冯谖说:“这只是微不足道的事情,如今您能居住的地方只有薛城了。”
“俗话说,狡兔有三窟,您至少需要有三个可以安身的地方,才能算是稳定下来。”
“如果您能借给我这辆马车,让我去秦国一趟,我一定能让齐王重用您,加倍提高您的俸禄。”
“到那时,薛城、咸阳和临淄三个地方都会欢迎您,您觉得怎么样?”
孟尝君说:“一切听凭先生安排!”
冯谖到达咸阳后,对秦昭襄王说:“如今天下有才干的人,要么投奔秦国,要么投奔齐国。”
“来秦国的人都希望秦国强大,希望齐国弱小;去齐国的人都希望齐国强大,希望秦国弱小。”

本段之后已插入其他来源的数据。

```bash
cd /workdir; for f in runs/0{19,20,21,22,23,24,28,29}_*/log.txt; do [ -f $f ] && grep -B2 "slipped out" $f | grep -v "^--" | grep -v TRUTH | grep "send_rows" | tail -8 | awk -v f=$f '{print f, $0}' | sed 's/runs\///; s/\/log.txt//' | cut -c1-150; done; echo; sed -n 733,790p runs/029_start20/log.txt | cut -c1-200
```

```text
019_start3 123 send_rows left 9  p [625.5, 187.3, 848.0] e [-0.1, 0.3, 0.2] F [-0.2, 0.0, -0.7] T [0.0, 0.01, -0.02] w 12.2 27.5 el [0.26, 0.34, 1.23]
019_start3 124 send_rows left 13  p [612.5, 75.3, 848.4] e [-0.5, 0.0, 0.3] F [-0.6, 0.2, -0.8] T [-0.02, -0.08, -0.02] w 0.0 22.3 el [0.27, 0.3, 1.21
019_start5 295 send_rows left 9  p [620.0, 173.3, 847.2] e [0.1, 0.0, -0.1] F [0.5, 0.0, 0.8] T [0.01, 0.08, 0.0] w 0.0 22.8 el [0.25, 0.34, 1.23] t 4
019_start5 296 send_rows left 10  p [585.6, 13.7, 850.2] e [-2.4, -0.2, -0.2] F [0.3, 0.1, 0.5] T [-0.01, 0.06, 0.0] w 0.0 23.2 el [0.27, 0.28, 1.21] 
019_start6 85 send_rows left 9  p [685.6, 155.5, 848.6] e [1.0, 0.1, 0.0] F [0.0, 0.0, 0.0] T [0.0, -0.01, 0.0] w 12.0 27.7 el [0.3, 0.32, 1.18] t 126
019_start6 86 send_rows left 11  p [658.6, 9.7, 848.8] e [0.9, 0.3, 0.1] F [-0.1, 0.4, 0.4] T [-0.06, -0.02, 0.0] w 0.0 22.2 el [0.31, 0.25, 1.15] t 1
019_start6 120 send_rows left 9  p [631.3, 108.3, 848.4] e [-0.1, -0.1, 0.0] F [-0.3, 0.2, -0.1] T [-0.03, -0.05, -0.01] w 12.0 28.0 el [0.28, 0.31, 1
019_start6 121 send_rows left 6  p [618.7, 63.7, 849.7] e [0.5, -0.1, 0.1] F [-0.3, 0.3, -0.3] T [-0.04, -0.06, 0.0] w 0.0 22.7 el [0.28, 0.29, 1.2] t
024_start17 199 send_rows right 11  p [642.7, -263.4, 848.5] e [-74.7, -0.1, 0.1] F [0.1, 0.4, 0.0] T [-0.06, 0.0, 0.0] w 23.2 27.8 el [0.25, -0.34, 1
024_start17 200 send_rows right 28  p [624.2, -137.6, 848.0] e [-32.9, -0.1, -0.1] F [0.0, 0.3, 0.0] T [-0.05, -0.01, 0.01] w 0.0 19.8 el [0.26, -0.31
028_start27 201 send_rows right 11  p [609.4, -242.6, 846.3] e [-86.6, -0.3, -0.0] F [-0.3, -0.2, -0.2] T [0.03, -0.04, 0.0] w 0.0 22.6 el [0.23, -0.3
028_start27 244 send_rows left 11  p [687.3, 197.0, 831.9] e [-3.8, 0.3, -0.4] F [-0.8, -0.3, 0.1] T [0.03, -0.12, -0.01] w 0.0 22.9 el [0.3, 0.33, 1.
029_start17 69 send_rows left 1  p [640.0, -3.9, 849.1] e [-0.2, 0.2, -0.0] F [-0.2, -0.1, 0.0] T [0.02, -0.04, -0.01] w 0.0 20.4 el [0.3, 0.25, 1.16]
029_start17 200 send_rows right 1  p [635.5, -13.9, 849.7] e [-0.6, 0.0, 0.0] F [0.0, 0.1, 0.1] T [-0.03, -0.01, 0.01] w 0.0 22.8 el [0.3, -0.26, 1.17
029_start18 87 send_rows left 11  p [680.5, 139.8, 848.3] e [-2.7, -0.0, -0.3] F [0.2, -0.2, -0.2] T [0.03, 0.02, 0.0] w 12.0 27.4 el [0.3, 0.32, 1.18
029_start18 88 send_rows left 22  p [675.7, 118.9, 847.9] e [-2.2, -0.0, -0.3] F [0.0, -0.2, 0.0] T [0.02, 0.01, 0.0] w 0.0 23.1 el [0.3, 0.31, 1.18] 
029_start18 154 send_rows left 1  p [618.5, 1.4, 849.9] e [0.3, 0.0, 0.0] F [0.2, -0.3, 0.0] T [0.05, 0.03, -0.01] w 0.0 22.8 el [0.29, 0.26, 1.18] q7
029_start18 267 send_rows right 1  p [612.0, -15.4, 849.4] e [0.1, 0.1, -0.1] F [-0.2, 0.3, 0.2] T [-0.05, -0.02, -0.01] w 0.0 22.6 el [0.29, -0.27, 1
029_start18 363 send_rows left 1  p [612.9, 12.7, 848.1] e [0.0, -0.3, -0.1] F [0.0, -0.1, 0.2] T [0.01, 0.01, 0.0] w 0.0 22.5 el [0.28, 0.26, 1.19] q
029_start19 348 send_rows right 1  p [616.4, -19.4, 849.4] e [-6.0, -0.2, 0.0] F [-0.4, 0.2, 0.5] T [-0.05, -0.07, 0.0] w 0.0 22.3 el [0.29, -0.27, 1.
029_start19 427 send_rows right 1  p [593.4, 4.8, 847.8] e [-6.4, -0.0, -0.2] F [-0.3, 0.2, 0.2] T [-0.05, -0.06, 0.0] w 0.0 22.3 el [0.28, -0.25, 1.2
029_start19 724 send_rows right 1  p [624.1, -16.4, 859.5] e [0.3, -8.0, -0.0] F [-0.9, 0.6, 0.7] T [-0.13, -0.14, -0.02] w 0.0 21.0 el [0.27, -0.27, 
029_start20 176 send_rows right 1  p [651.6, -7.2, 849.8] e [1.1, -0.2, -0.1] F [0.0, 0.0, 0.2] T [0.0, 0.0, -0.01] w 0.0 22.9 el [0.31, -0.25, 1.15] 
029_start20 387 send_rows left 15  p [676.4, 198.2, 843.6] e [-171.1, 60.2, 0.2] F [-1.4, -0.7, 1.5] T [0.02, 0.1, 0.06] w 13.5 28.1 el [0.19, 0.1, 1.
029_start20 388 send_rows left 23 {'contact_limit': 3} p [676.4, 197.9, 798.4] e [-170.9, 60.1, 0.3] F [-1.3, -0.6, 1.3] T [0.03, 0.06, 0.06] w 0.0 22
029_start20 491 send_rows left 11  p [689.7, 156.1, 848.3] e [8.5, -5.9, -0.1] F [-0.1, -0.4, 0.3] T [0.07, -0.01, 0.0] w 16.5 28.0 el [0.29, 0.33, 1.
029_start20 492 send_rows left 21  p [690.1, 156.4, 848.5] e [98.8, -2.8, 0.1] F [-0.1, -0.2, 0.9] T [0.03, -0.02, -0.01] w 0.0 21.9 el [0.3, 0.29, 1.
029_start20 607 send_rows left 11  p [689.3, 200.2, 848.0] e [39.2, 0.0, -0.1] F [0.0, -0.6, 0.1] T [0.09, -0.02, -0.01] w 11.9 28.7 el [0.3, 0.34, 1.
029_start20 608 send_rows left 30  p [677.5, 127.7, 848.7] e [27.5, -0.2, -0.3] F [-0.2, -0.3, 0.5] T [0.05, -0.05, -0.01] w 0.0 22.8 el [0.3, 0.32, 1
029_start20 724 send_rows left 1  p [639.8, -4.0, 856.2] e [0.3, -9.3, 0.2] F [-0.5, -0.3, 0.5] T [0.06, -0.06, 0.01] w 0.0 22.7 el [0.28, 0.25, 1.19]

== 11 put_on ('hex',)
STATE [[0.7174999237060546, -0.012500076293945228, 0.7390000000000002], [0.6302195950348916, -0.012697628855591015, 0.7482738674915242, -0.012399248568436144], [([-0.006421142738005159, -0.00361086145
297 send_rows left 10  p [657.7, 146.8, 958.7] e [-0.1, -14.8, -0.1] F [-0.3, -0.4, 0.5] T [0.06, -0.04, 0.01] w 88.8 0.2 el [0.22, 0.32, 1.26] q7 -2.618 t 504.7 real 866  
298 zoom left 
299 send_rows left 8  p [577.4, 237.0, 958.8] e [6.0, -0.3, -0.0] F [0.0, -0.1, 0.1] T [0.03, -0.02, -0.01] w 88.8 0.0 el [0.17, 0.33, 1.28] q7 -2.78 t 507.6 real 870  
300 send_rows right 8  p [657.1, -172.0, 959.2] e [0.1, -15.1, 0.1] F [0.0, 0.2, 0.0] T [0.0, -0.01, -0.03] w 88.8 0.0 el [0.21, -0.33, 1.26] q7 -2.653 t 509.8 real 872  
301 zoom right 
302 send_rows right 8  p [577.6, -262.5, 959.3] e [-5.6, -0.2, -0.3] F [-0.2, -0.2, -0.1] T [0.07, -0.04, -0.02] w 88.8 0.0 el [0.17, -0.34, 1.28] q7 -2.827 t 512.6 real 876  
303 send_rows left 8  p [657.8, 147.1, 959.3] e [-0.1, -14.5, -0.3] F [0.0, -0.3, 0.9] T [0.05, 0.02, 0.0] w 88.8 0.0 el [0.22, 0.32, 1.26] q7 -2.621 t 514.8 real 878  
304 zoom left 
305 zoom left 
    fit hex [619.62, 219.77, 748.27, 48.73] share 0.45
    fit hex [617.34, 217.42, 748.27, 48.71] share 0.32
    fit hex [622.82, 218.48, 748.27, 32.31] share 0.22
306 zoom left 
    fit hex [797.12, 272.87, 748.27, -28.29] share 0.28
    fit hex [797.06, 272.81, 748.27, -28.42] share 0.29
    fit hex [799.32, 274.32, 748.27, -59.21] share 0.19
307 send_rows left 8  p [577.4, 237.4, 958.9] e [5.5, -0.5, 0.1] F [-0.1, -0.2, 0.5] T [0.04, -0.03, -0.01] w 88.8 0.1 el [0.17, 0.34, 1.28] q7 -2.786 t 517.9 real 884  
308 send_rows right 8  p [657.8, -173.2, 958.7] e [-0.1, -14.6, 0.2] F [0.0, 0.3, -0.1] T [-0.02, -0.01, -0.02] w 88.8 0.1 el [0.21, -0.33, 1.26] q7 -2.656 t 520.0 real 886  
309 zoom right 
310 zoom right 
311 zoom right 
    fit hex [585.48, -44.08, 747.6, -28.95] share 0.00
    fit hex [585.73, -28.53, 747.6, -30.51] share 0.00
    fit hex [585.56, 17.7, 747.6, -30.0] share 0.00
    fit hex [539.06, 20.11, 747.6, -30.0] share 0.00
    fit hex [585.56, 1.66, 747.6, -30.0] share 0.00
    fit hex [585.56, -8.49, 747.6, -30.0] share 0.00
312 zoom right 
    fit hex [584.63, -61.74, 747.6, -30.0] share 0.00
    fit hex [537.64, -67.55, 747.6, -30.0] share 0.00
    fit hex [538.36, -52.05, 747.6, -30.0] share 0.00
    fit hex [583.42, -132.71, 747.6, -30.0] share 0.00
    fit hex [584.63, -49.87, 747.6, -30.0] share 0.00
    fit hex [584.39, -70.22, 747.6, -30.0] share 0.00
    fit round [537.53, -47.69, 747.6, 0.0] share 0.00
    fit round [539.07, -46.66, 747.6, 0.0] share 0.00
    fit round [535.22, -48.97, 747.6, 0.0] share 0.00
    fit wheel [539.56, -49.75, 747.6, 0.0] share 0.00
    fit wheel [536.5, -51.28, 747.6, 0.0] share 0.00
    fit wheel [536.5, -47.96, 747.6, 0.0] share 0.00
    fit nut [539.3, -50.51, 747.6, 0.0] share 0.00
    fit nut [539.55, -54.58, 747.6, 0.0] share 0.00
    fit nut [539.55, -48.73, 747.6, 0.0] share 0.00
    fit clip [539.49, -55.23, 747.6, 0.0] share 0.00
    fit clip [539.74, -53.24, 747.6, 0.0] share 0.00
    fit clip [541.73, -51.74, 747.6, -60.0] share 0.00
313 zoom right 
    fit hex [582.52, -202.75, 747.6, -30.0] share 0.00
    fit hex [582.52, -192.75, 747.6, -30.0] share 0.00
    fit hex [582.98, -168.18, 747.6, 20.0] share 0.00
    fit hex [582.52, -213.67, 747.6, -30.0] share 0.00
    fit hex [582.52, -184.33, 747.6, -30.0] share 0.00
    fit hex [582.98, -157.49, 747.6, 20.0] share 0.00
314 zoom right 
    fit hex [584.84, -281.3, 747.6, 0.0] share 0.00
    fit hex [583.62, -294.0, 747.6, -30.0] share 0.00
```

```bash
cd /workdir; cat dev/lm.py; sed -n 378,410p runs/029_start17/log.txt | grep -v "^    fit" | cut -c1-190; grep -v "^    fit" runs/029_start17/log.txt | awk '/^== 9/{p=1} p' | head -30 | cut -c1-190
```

“可见,在当今世界中,要么秦国统治天下,要么齐国统治天下。”
“因此这两大国家,势不两立。”
秦昭襄王听了他的话,说:“先生,请指教我一个能够使秦国强大的妙计!”
冯谖连忙让他坐下,说:“齐国革除了孟尝君的职位,大王是否知道?”
秦王故作不清楚的样子,回答说:“我听说过,但并不是很清楚。”
冯谖接着说:“齐国之所以能够有现在的地位,完全依靠孟尝君。”
“而现在,齐王听信了谣言,解除了他的职务,收回了官印。”
“齐国这样以怨报德地对待孟尝君,孟尝君当然也对齐王怀恨在心。”
“大王趁着他对齐王的怨恨之际,赶快请他回来。”
“如果他能够为大王出力,齐国还能不归附于秦国吗?”
“一旦齐国归附于秦国,天下就是秦国的了。”
“大王赶紧派人带着礼物去请他,现在还来得及。”
“万一齐王反悔,再封他为相国,那齐国就又要与秦国争斗了。”
“此时,正好秦国的前丞相去世,秦王您正需要帮手。”
“我建议大王依照我的话,派使者带上十辆车、一百斤金子,以丞相的待遇去薛城接孟尝君。”
过了一会儿,冯谖准备告别秦昭襄王,说:“我先回去告诉孟尝君一声,以免他来得匆忙。”
冯谖离开咸阳,直扑临淄,请求见齐湣王,对他说:“齐国与秦国是势不两立的两个大国,谁能得到人才,谁就能掌控天下。”
“我在路上,听到秦王暗中拉拢孟尝君的消息,派人带着十辆车、一百斤金子,以丞相的礼仪去薛城迎接他。”
“如果孟尝君真的成为秦国的丞相,那临淄和即墨岂不就面临危险了吗?”
齐湣王没有料到这一招,非常着急地问:“那我该怎么办?”
冯谖回答说:“不能再拖延了,趁着秦国的人还没到,大王赶紧恢复孟尝君的职位,再给他加封一些土地,孟尝君一定会感激大王。”
“他成为相国后,难道秦国会在没有得到大王的认可,就随意带走别国的大臣吗?”
齐湣王同意重新任命孟尝君,可是心里仍有些疑虑。
他私下派人去边境探听秦国的动向。
派去的人到达边界,发现秦国的车马已经到了,他立即返回临淄,气喘吁吁地向齐湣王报告。
齐湣王立刻吩咐冯谖,前去迎接孟尝君来担任相国,还额外封给他一千户的土地。
秦国的使者到达薛城时,孟尝君已经恢复了职位。
秦国的使者只能责怪自己晚了一步,白跑了一趟。